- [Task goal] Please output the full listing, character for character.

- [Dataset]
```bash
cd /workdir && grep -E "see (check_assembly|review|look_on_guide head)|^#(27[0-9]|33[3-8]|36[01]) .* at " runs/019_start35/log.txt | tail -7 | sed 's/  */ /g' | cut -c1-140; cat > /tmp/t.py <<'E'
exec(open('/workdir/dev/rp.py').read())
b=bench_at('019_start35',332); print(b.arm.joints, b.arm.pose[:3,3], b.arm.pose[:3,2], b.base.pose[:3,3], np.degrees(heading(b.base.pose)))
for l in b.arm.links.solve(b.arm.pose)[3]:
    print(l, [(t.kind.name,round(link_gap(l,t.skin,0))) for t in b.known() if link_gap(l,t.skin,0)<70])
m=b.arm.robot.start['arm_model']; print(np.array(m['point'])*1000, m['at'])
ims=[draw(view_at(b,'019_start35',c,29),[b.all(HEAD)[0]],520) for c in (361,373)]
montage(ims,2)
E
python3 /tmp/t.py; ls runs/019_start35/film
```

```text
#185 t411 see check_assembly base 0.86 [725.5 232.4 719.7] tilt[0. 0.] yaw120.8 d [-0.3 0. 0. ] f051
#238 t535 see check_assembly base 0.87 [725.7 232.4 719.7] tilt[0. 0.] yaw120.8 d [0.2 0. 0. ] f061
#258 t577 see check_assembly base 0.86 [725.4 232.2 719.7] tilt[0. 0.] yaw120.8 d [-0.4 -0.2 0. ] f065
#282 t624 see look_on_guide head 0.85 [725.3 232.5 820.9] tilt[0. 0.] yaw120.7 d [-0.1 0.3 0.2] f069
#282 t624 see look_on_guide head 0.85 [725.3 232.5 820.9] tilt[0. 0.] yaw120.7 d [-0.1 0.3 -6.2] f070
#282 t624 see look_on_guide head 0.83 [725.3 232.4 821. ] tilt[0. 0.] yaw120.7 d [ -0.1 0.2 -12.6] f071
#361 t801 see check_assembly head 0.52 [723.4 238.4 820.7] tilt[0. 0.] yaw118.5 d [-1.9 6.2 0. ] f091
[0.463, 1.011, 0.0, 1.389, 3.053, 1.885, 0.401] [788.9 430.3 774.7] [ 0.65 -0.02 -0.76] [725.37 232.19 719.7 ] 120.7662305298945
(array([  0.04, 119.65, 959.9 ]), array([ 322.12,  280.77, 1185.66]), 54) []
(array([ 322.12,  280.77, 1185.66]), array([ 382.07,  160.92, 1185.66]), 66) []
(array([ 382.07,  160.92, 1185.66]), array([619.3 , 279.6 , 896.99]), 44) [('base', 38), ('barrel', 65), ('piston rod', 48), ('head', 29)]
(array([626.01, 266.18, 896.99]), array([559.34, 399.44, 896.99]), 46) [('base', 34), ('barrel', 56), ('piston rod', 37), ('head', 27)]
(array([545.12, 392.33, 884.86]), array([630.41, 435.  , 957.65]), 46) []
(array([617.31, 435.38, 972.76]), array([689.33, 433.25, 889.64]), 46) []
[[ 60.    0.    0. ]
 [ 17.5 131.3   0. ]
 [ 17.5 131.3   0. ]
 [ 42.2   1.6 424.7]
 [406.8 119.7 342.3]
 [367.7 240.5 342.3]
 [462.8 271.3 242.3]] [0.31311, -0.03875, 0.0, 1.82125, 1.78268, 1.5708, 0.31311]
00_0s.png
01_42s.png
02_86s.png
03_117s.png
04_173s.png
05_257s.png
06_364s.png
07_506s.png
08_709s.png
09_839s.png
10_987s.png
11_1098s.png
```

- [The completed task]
```bash
cd /workdir && grep -E "see (check_assembly|review|look_on_guide head)|^#(27[0-9]|33[3-8]|36[01]) .* at " runs/019_start35/log.txt | tail -7 | sed 's/  */ /g' | cut -c1-140; cat > /tmp/t.py <<'E'
exec(open('/workdir/dev/rp.py').read())
b=bench_at('019_start35',332); print(b.arm.joints, b.arm.pose[:3,3], b.arm.pose[:3,2], b.base.pose[:3,3], np.degrees(heading(b.base.pose)))
for l in b.arm.links.solve(b.arm.pose)[3]:
    print(l, [(t.kind.name,round(link_gap(l,t.skin,0))) for t in b.known() if link_gap(l,t.skin,0)<70])
m=b.arm.robot.start['arm_model']; print(np.array(m['point'])*1000, m['at'])
ims=[draw(view_at(b,'019_start35',c,29),[b.all(HEAD)[0]],520) for c in (361,373)]
montage(ims,2)
E
python3 /tmp/t.py; ls runs/019_start35/film
```

```text
#185 t411 see check_assembly base 0.86 [725.5 232.4 719.7] tilt[0. 0.] yaw120.8 d [-0.3 0. 0. ] f051
#238 t535 see check_assembly base 0.87 [725.7 232.4 719.7] tilt[0. 0.] yaw120.8 d [0.2 0. 0. ] f061
#258 t577 see check_assembly base 0.86 [725.4 232.2 719.7] tilt[0. 0.] yaw120.8 d [-0.4 -0.2 0. ] f065
#282 t624 see look_on_guide head 0.85 [725.3 232.5 820.9] tilt[0. 0.] yaw120.7 d [-0.1 0.3 0.2] f069
#282 t624 see look_on_guide head 0.85 [725.3 232.5 820.9] tilt[0. 0.] yaw120.7 d [-0.1 0.3 -6.2] f070
#282 t624 see look_on_guide head 0.83 [725.3 232.4 821. ] tilt[0. 0.] yaw120.7 d [ -0.1 0.2 -12.6] f071
#361 t801 see check_assembly head 0.52 [723.4 238.4 820.7] tilt[0. 0.] yaw118.5 d [-1.9 6.2 0. ] f091
[0.463, 1.011, 0.0, 1.389, 3.053, 1.885, 0.401] [788.9 430.3 774.7] [ 0.65 -0.02 -0.76] [725.37 232.19 719.7 ] 120.7662305298945
(array([  0.04, 119.65, 959.9 ]), array([ 322.12,  280.77, 1185.66]), 54) []
(array([ 322.12,  280.77, 1185.66]), array([ 382.07,  160.92, 1185.66]), 66) []
(array([ 382.07,  160.92, 1185.66]), array([619.3 , 279.6 , 896.99]), 44) [('base', 38), ('barrel', 65), ('piston rod', 48), ('head', 29)]
(array([626.01, 266.18, 896.99]), array([559.34, 399.44, 896.99]), 46) [('base', 34), ('barrel', 56), ('piston rod', 37), ('head', 27)]
(array([545.12, 392.33, 884.86]), array([630.41, 435.  , 957.65]), 46) []
(array([617.31, 435.38, 972.76]), array([689.33, 433.25, 889.64]), 46) []
[[ 60.    0.    0. ]
 [ 17.5 131.3   0. ]
 [ 17.5 131.3   0. ]
 [ 42.2   1.6 424.7]
 [406.8 119.7 342.3]
 [367.7 240.5 342.3]
 [462.8 271.3 242.3]] [0.31311, -0.03875, 0.0, 1.82125, 1.78268, 1.5708, 0.31311]
00_0s.png
01_42s.png
02_86s.png
03_117s.png
04_173s.png
05_257s.png
06_364s.png
07_506s.png
08_709s.png
09_839s.png
10_987s.png
11_1098s.png
```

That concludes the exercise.